For learners who want to learn Spanish from a textbook, Einlang is the strongest pick - it tracks your chapter order and schedules reviews from your material rather than running a separate curriculum alongside it.
Most app comparisons ignore the textbook learner entirely. They rank apps on download counts, gamification scores, or how quickly a beginner reaches A1. None of those metrics help someone who already has a textbook and wants an app that reinforces it chapter by chapter - not one that replaces it with a different syllabus.
What Makes an App Good for Textbook Spanish Learners
The criteria shift when you are working from a textbook. Four things matter more than star ratings or download counts.
Chapter alignment. Your textbook introduces vocabulary and grammar in a specific sequence. Chapter 4 might cover reflexive verbs before Chapter 8 introduces the subjunctive. An app that ignores that sequence and drills generic A1 vocabulary creates two separate tracks to maintain at the same time - one for the app's Spanish, one for the book's.
Spaced repetition built in. Rereading chapter vocabulary lists is one of the least effective ways to retain words. The research on spaced repetition is consistent: reviews need to be scheduled at expanding intervals, not at a fixed frequency you set by hand. An app that handles scheduling automatically removes the part most learners skip after the first week.
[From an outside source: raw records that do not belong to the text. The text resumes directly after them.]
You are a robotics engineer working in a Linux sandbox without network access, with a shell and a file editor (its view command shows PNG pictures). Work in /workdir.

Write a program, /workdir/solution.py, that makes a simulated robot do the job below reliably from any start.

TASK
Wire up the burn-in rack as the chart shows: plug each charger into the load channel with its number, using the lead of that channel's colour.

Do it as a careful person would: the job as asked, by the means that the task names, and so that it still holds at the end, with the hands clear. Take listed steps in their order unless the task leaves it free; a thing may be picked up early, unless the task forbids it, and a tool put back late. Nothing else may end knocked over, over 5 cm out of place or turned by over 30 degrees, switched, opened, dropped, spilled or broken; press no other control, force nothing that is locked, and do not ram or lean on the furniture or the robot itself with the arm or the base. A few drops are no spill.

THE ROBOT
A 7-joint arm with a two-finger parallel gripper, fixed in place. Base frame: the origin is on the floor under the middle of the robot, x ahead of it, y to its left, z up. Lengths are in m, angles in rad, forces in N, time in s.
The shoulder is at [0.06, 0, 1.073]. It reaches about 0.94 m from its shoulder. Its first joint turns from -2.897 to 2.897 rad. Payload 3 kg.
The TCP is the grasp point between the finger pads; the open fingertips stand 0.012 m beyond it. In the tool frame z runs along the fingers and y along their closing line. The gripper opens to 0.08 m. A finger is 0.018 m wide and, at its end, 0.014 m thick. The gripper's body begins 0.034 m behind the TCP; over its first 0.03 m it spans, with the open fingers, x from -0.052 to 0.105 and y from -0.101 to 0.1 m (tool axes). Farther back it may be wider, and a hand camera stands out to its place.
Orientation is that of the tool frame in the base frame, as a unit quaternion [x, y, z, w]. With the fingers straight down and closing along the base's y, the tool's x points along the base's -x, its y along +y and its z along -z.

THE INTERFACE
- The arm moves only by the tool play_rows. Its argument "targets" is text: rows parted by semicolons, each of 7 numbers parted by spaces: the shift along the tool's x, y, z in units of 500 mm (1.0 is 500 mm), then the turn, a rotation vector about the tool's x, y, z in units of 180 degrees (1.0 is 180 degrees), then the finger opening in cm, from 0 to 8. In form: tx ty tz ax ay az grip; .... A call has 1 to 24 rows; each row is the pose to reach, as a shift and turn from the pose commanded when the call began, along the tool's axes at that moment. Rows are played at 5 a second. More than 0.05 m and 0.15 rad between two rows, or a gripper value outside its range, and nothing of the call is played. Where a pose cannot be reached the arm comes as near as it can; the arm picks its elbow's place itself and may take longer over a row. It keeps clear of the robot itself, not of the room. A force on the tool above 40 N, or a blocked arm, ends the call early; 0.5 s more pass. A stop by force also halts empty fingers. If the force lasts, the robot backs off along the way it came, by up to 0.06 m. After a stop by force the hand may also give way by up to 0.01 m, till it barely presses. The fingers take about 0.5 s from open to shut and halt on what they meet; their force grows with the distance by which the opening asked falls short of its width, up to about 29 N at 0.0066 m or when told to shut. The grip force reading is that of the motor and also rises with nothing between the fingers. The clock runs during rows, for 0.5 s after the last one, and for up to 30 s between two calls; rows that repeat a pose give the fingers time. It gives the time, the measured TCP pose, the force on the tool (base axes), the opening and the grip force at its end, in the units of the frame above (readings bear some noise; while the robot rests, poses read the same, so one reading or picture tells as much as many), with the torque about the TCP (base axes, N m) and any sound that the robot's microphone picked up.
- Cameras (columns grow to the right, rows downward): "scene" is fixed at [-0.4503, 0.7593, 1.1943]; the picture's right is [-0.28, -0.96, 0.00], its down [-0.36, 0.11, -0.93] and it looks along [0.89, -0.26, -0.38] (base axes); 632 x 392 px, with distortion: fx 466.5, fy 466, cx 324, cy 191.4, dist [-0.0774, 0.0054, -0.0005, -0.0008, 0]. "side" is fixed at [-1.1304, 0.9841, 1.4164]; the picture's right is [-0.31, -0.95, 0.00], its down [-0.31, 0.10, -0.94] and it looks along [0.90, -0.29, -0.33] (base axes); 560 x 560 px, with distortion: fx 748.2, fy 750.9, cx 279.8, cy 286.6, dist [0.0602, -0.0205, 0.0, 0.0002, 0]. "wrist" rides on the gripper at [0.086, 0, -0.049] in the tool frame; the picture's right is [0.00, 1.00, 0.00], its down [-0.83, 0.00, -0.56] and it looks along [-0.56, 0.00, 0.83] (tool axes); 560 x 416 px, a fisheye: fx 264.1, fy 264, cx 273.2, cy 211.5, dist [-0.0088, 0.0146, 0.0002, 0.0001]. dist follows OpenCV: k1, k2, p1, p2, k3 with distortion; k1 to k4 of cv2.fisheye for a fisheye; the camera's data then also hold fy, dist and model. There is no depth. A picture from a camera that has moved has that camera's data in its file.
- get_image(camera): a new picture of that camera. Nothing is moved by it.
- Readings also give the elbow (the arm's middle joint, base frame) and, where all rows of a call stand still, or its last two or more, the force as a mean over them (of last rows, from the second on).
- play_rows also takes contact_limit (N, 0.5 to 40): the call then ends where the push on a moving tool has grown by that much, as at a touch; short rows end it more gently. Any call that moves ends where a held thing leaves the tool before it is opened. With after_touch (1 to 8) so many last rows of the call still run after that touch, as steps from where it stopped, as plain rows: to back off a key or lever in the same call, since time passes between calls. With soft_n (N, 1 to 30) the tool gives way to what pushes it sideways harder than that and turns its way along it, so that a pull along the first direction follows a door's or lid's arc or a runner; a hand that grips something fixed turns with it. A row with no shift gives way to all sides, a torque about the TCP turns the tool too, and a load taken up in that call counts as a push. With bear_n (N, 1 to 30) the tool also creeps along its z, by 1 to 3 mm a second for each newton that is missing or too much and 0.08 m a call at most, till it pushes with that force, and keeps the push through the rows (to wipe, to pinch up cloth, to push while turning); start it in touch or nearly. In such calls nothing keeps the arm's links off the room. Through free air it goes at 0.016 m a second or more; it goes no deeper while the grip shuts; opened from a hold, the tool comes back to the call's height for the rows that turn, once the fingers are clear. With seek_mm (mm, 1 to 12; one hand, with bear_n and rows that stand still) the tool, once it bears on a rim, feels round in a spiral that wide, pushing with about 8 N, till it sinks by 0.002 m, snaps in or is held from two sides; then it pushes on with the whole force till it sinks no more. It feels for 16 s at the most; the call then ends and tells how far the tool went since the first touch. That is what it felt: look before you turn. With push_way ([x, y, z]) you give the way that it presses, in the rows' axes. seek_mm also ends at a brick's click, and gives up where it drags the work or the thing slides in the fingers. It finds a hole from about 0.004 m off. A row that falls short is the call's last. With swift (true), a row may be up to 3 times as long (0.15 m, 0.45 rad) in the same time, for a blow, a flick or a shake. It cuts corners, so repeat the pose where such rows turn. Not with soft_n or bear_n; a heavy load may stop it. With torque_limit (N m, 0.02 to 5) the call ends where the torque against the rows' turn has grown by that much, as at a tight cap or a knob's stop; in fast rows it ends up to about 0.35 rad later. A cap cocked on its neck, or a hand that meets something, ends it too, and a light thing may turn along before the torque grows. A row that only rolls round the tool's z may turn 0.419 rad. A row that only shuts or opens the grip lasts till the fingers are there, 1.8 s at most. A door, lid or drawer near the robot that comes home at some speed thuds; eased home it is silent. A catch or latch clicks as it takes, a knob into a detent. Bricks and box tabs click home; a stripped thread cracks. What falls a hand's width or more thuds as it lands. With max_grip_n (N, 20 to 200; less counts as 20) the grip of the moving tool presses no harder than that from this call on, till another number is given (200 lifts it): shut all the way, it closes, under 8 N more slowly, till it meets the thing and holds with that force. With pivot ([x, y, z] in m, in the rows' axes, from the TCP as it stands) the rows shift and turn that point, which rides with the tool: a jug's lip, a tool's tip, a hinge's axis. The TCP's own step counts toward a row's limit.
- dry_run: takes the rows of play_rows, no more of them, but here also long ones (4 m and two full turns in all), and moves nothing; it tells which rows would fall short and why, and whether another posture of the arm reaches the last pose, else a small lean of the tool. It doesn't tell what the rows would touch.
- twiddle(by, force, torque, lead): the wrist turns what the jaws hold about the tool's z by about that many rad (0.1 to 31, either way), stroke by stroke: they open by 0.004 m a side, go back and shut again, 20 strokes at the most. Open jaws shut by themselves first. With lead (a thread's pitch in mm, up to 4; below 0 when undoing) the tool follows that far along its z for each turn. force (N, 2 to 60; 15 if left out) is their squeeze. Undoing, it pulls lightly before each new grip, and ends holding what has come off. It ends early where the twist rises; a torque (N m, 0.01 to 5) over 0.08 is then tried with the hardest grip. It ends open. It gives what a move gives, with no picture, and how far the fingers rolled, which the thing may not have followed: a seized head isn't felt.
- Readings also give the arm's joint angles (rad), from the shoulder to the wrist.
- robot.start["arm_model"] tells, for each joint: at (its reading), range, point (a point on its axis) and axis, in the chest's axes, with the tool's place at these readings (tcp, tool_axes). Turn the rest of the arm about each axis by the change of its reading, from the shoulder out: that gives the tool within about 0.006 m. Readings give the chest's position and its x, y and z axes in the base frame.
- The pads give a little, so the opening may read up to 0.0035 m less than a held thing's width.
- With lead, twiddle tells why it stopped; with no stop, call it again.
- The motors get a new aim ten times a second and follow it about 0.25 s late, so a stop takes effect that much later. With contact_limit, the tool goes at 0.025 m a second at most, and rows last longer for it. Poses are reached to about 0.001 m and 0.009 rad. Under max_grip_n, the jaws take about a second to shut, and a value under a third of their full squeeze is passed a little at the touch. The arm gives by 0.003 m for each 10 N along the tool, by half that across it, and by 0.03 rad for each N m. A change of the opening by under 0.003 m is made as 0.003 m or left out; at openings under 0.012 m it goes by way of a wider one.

Gender and conjugation context. Spanish noun gender is not separable from the noun. "El libro" and "la mesa" need to be learned as units, not split into word and article for review. The same applies to verb forms: a verb introduced as "voy" in Chapter 3 should be reviewed as "voy," not as the infinitive "ir." Context at the point of first exposure shapes how the word gets stored.
Low setup friction. If entering new words takes longer than reviewing them, the app will not outlast the first unit. The overhead needs to be low enough to do immediately after a study session - not as a separate task you plan to get to later.
The core problem for textbook learners: most apps run their own Spanish syllabus. You end up maintaining two separate curricula - the app's Spanish and your textbook's Spanish - instead of one well-reinforced one.
Apps for Learning Spanish from a Textbook
Anki is the strongest pure spaced repetition engine available. You build decks manually from your textbook material, which gives complete control over what gets reviewed and when. The algorithm is well-calibrated and has been tested across millions of learners. The downside is setup cost: every card has to be created, formatted, and added by hand. For learners who find card creation useful as a study step in itself, that is a feature. For learners who want to spend their time on actual review rather than producing study materials, the friction compounds quickly over a full-length textbook.
Duolingo is best for building a daily habit before you have any Spanish at all. Its gamified structure and short sessions help with consistency in the first few weeks. What it does not do is follow your textbook. If you are on Chapter 5 of Aula Internacional, Duolingo is running its own skill tree with no reference to your chapter order. The overlap is partial and unpredictable - sometimes useful, often not. See the Duolingo vs textbook comparison for a detailed breakdown of where each one wins.
Babbel is better than Duolingo for grammar. It includes structured grammar explanations, and the course logic is more deliberate for adult learners. But Babbel also runs its own curriculum, independent of any textbook. It is a better standalone Spanish course than Duolingo - not a better companion to a textbook you are already using.
LingQ is a strong tool for intermediate and advanced learners who want to mine vocabulary from authentic texts - importing articles, tracking unknown words, and building comprehension through extensive reading. For A1 or A2 textbook learners, the approach is backwards. The workflow is designed around reading volume at a level you have not reached yet, not around chapter-by-chapter vocabulary reinforcement.
Where Einlang Fits
Learners who are already working through a Spanish textbook chapter by chapter - and who treat study as a deliberate process rather than something that just happens - tend to find that Einlang fits how they already work.
You import material from your chapter, and Einlang handles spaced repetition scheduling from there. Reviews surface the vocabulary and phrases your chapter introduced, in the grammatical context they were introduced in - including noun gender and verb form. There is no separate curriculum to maintain alongside your textbook.
Einlang is not a standalone Spanish course. It assumes your textbook is doing the teaching. Its role is retention and review, scoped to what you are actually studying. For a walkthrough of how to structure a full study routine around this approach, see how to self-study Aula Internacional A1.
How to Choose
The right pick depends on what problem you are actually solving.
- To learn Spanish without a textbook: Babbel or Duolingo are reasonable starting points depending on how much grammar depth you need.
- To build your own card decks with full control: Anki is unmatched.
- To mine vocabulary from native texts at B1 or above: LingQ is the right tool.
- To reinforce a Spanish textbook chapter by chapter without a second curriculum: Einlang.
The best app for learning Spanish from a textbook is not the same as the best Spanish app. That distinction is the whole point - and it is the part most comparison posts skip over entirely.